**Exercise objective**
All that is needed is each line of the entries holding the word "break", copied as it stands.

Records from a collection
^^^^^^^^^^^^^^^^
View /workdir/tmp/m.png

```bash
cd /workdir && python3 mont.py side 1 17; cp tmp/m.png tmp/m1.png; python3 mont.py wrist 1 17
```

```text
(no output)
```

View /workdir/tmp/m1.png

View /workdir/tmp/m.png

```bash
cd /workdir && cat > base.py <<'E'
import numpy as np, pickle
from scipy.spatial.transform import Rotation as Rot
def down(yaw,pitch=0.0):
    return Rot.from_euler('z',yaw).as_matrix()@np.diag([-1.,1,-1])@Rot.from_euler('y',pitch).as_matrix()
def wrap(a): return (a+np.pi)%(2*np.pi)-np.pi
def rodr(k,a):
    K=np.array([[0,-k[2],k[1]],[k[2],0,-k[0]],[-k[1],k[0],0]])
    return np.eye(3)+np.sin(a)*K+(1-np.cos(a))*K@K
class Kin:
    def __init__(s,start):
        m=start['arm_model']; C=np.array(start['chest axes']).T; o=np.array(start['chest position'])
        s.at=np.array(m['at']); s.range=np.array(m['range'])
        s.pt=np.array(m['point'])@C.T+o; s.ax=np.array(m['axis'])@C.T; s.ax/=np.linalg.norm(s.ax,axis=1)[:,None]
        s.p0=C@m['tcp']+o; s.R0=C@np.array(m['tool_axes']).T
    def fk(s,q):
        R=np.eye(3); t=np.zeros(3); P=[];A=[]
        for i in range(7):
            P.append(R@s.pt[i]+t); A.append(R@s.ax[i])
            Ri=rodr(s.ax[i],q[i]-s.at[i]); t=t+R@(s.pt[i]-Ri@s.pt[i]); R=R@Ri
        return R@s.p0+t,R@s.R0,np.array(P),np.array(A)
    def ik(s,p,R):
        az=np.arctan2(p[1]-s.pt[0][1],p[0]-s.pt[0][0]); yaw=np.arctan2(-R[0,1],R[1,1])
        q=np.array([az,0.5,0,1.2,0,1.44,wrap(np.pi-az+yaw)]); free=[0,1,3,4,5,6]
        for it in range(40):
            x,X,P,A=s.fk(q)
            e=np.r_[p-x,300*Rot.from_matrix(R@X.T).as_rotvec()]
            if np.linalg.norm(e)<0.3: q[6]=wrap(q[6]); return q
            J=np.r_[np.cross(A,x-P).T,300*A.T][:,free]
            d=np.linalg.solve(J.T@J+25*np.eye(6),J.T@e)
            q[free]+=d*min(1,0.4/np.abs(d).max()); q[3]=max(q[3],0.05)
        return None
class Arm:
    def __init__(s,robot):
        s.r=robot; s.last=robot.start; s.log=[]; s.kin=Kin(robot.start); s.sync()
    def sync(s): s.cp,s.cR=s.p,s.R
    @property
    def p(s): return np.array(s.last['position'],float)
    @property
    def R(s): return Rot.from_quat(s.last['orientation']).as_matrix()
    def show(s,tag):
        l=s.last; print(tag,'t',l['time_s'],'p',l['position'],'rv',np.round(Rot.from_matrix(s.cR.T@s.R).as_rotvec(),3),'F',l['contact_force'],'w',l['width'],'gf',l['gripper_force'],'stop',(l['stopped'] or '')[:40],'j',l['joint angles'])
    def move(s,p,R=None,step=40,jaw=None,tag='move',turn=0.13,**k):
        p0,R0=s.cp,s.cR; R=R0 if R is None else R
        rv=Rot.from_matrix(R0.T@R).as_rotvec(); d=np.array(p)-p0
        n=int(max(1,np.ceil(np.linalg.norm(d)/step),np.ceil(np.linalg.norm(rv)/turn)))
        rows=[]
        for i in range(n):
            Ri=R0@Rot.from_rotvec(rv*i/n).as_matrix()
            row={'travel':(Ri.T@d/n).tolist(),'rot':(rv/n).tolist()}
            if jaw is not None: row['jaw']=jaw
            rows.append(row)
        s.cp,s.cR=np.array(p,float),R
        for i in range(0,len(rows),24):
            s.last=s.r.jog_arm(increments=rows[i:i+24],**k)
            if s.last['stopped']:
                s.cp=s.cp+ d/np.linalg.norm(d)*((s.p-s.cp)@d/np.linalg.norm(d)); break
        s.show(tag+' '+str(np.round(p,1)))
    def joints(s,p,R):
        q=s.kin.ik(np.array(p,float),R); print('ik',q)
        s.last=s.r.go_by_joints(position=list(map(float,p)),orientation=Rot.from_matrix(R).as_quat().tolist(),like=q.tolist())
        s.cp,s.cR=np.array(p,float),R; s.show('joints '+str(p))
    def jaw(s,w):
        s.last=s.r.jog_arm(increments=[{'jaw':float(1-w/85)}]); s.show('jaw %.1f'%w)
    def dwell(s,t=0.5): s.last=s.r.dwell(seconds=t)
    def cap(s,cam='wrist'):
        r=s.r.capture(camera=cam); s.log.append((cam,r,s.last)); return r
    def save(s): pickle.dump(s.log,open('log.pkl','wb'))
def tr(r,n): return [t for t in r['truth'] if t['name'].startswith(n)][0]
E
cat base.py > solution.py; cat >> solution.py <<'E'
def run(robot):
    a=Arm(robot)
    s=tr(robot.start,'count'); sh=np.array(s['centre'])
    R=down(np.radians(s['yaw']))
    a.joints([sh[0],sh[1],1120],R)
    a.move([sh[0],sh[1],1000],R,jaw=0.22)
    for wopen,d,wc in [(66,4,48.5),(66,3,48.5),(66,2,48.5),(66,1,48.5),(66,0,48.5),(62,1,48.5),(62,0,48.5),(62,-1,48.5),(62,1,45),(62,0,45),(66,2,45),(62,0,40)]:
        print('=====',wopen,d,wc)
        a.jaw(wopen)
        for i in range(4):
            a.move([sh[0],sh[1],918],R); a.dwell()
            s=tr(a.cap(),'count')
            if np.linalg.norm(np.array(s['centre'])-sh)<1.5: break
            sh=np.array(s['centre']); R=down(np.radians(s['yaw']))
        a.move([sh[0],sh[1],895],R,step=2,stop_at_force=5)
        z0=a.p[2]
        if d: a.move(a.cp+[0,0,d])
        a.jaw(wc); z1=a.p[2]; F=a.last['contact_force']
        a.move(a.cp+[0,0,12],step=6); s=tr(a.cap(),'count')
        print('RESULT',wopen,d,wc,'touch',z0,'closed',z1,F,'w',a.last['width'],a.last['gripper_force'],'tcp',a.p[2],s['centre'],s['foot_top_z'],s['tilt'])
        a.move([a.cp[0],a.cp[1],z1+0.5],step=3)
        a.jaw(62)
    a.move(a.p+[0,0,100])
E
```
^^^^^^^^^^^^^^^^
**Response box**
                s.cp=s.cp+ d/np.linalg.norm(d)*((s.p-s.cp)@d/np.linalg.norm(d)); break
            if np.linalg.norm(np.array(s['centre'])-sh)<1.5: break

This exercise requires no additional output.